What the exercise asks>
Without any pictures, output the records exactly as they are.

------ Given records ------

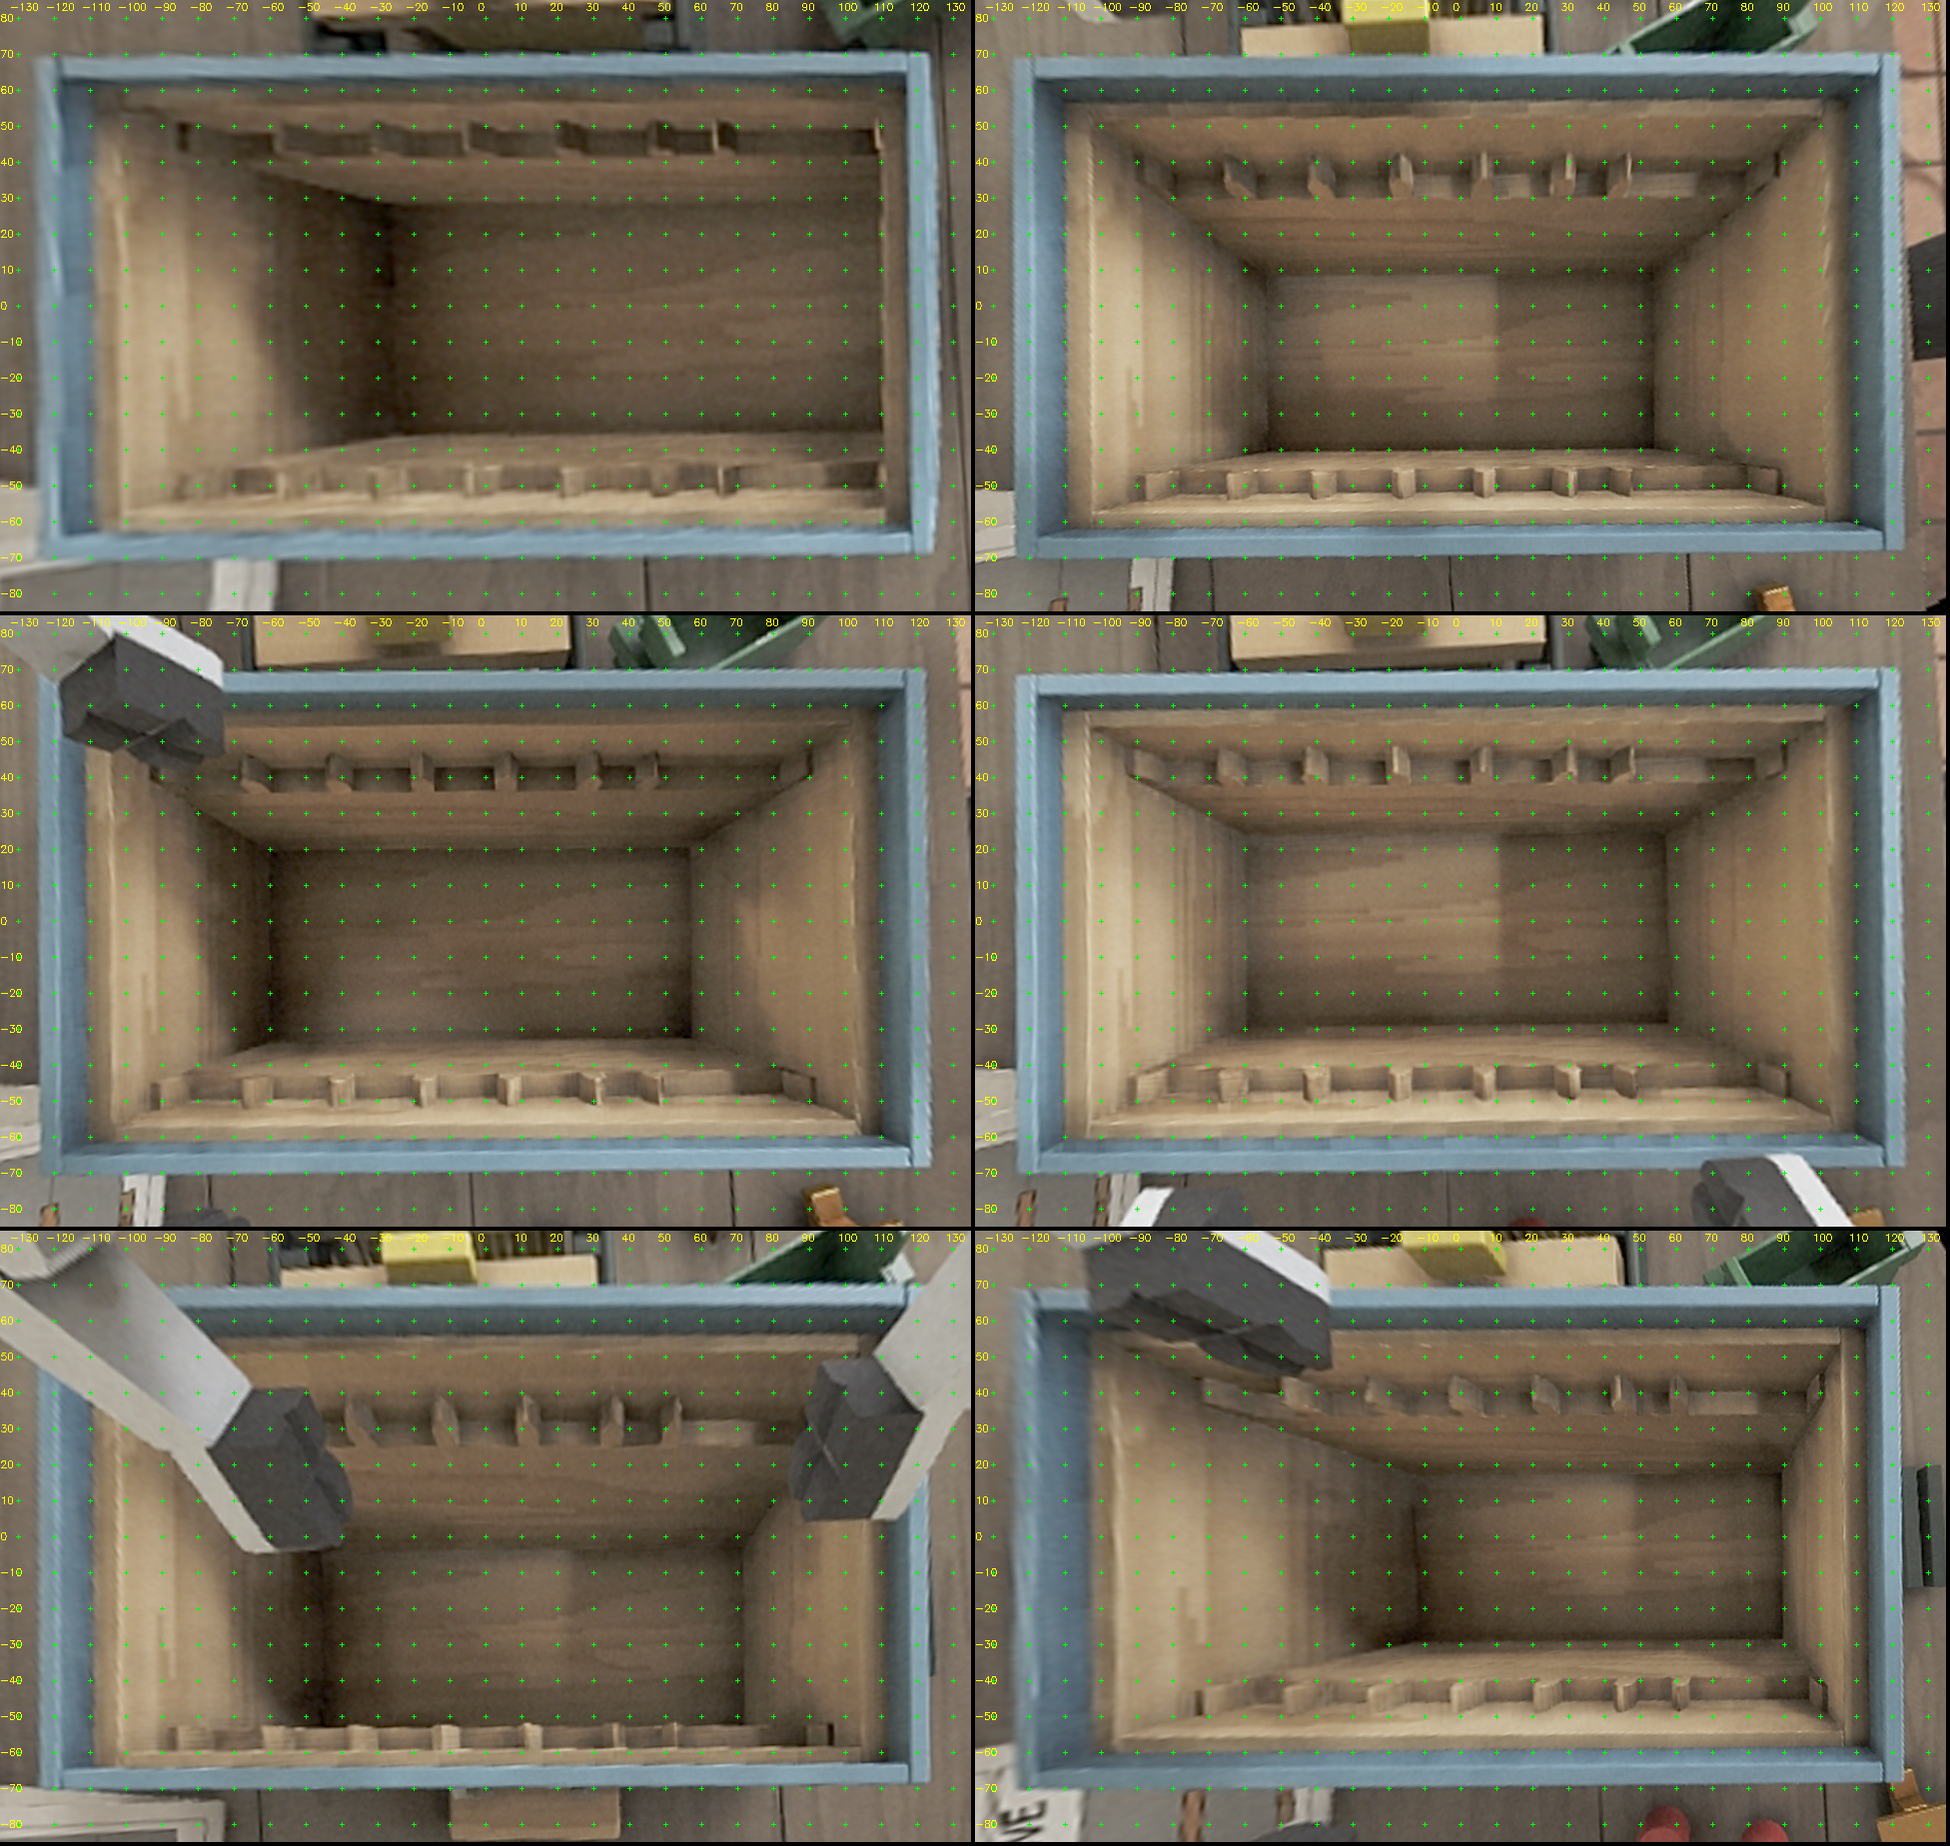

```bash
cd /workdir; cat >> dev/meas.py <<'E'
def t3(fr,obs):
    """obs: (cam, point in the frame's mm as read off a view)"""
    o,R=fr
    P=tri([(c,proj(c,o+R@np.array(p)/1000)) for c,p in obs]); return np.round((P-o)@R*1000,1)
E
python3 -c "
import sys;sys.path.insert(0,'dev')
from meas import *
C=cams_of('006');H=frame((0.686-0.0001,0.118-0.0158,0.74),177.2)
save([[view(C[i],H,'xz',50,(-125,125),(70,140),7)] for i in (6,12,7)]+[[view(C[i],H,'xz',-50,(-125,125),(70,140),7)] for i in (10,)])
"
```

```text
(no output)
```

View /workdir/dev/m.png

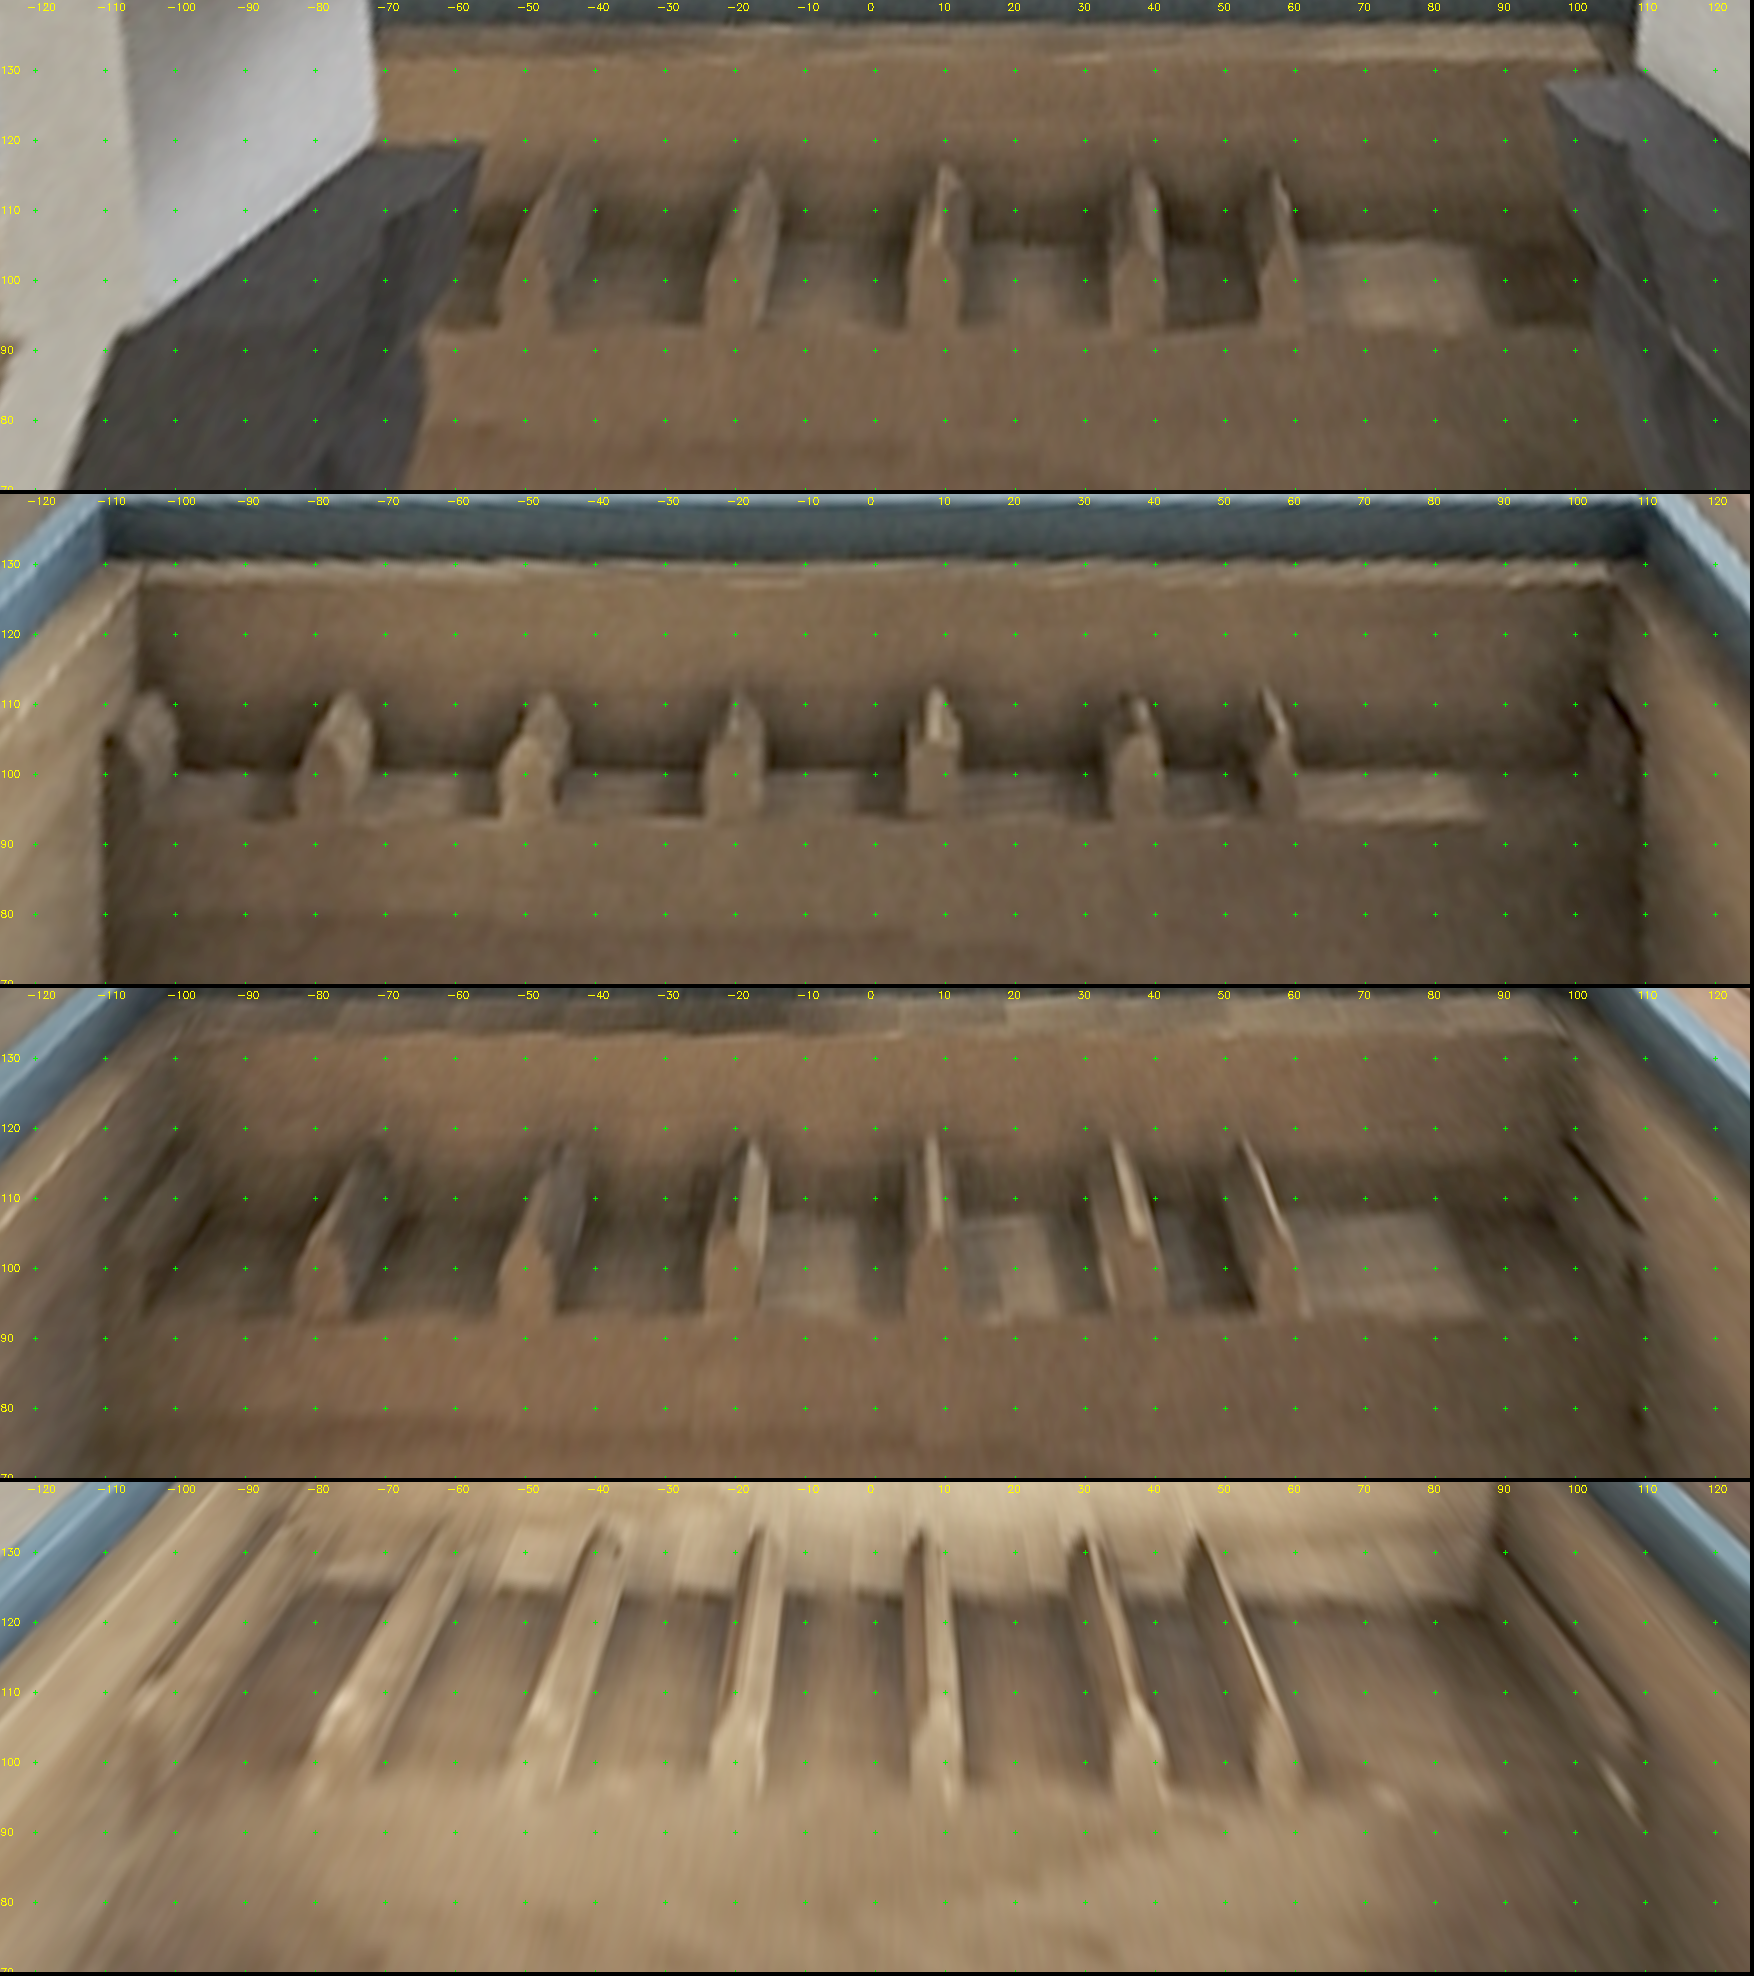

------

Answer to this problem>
```bash
cd /workdir; cat >> dev/meas.py <<'E'
def t3(fr,obs):
    """obs: (cam, point in the frame's mm as read off a view)"""
    o,R=fr
    P=tri([(c,proj(c,o+R@np.array(p)/1000)) for c,p in obs]); return np.round((P-o)@R*1000,1)
E
python3 -c "
import sys;sys.path.insert(0,'dev')
from meas import *
C=cams_of('006');H=frame((0.686-0.0001,0.118-0.0158,0.74),177.2)
save([[view(C[i],H,'xz',50,(-125,125),(70,140),7)] for i in (6,12,7)]+[[view(C[i],H,'xz',-50,(-125,125),(70,140),7)] for i in (10,)])
"
```

```text
(no output)
```

View /workdir/dev/m.png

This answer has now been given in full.